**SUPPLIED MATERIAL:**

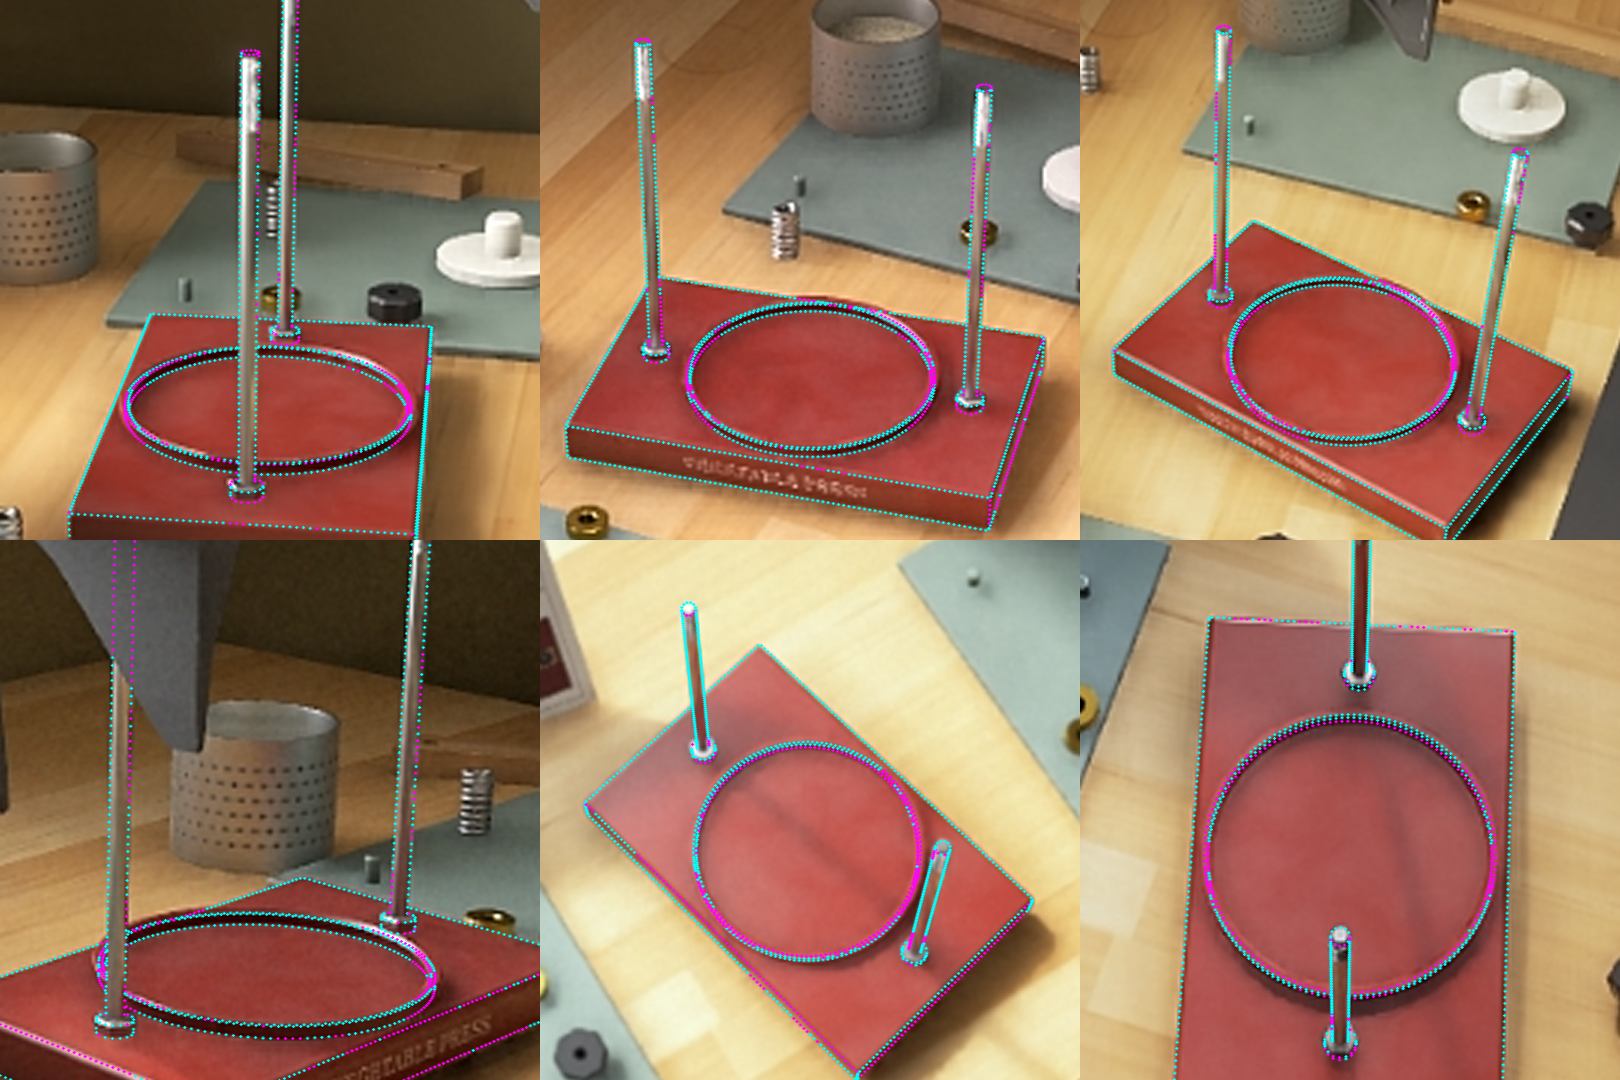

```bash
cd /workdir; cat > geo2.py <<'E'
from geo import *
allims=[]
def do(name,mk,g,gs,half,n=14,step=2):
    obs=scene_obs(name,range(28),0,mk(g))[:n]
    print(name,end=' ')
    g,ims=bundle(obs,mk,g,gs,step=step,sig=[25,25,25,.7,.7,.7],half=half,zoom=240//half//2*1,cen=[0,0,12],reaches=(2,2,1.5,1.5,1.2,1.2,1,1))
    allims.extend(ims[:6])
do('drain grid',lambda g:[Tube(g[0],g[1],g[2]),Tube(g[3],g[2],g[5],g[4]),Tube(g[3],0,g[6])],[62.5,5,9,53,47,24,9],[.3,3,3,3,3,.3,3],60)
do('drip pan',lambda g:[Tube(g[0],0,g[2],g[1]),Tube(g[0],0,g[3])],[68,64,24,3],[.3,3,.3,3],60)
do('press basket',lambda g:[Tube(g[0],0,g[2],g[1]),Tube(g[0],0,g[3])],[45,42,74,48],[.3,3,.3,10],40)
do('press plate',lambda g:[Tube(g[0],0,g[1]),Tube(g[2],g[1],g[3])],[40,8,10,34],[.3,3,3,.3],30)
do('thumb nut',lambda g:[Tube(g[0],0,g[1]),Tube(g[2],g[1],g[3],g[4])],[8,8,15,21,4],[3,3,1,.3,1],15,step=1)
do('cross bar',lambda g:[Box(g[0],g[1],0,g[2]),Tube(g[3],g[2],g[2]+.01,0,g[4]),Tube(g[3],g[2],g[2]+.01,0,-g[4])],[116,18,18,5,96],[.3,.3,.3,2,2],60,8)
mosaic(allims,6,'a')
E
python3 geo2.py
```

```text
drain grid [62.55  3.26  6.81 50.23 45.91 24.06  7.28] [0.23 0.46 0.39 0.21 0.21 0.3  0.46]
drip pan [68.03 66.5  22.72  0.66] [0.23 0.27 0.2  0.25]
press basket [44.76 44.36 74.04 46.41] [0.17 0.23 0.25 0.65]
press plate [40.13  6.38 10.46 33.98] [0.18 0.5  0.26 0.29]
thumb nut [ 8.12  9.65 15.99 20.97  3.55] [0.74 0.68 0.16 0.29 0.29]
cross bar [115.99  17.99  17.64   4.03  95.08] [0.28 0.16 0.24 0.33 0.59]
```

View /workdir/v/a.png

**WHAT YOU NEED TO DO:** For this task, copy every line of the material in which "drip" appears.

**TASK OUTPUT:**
do('drip pan',lambda g:[Tube(g[0],0,g[2],g[1]),Tube(g[0],0,g[3])],[68,64,24,3],[.3,3,.3,3],60)
drip pan [68.03 66.5  22.72  0.66] [0.23 0.27 0.2  0.25]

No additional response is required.